A job in an insurance office involves telephone conversations with policyholders. The office manager estimates that about half of the employee’s time is spent on the telephone. How many observations are needed in a work sampling study to estimate that time percentage to within 6 percent and have a confidence of 98 percent?
377
To determine the number of observations needed in a work sampling study, we can use the following formula:
n = (Z^2 * p * (1-p)) / E^2
Where:
n = the required number of observations
Z = the Z-score corresponding to the desired confidence level (98% in this case)

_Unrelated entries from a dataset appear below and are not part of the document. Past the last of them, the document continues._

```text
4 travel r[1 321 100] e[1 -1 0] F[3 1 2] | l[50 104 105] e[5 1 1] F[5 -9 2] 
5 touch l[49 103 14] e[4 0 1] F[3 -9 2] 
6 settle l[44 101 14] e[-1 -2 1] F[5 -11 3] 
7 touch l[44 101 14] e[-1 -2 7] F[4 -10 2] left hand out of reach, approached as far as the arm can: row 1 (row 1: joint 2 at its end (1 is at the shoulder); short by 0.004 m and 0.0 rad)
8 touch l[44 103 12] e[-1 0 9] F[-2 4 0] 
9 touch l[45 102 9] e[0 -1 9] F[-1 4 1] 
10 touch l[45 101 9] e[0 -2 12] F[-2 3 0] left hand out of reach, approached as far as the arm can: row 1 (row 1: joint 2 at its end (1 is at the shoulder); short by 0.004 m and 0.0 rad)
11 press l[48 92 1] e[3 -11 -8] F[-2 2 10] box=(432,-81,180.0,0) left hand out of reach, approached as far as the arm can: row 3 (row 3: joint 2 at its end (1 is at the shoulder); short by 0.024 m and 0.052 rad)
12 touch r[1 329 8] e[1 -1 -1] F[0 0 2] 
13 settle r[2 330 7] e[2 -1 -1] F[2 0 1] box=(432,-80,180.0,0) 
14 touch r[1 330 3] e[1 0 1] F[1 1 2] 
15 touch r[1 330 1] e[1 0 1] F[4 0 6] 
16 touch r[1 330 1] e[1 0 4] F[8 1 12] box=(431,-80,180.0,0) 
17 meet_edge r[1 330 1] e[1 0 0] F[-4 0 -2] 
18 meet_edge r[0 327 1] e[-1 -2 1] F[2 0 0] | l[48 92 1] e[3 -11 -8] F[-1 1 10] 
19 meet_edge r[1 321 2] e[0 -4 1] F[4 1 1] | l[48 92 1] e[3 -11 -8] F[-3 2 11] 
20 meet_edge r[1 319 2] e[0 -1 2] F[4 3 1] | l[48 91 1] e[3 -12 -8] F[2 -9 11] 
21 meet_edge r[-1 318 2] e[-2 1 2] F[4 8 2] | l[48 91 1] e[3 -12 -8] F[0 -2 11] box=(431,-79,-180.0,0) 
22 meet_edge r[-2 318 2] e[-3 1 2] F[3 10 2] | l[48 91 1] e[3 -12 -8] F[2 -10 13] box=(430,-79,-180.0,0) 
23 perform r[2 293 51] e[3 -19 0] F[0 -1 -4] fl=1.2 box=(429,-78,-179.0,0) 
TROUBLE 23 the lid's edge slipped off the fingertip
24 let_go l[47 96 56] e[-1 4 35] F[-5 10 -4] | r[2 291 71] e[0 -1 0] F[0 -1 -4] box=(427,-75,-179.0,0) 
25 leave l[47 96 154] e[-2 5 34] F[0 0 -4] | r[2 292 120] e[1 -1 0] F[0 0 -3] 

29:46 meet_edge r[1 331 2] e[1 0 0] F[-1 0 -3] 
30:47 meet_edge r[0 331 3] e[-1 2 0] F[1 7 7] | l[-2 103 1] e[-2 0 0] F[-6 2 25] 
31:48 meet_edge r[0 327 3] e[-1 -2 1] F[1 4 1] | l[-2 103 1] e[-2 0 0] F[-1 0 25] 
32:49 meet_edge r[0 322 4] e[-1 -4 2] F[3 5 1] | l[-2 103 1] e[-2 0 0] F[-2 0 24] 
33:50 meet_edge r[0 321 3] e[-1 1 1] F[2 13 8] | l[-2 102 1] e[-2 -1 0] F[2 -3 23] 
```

p = the estimated proportion of time spent on the telephone (0.5 in this case)
E = the desired error tolerance (6% in this case)
Let's calculate the number of observations using the given values:
Z = 2.33 (corresponding to a 98% confidence level)
p = 0.5
E = 0.06
n = (2.33^2 * 0.5 * (1-0.5)) / 0.06^2
n = (5.4289 * 0.25) / 0.0036
n = 1.35725 / 0.0036
n ≈ 376.4583
Therefore, approximately 376 observations are needed in a work sampling study to estimate the time percentage spent on the telephone with a confidence of 98% and an error tolerance of 6%.
To determine the number of observations needed in a work sampling study, we can use the formula:
n = (Z^2 * p * (1-p)) / E^2
Where:
n = the number of observations needed
Z = the z-score corresponding to the desired confidence level
p = the estimated proportion (time percentage spent on the telephone)
E = the desired level of precision (margin of error)
In this case:
- The desired confidence level is 98%, which corresponds to a z-score of approximately 2.33.
- The desired level of precision is 6%, which is equivalent to 0.06.
- The estimated proportion, based on the office manager's estimation, is 0.5 (50%).
Now, let's substitute the values into the formula:
n = (2.33^2 * 0.5 * (1-0.5)) / 0.06^2
Simplifying the equation:
n = (5.4289 * 0.25) / 0.0036
n = 1.35725 / 0.0036
n ≈ 376.458
Since the number of observations must be a whole number, we round up to the nearest whole number:
n = 377
Therefore, approximately 377 observations are needed in the work sampling study to estimate the time percentage spent on the telephone with a 98% confidence level and within a 6% margin of error.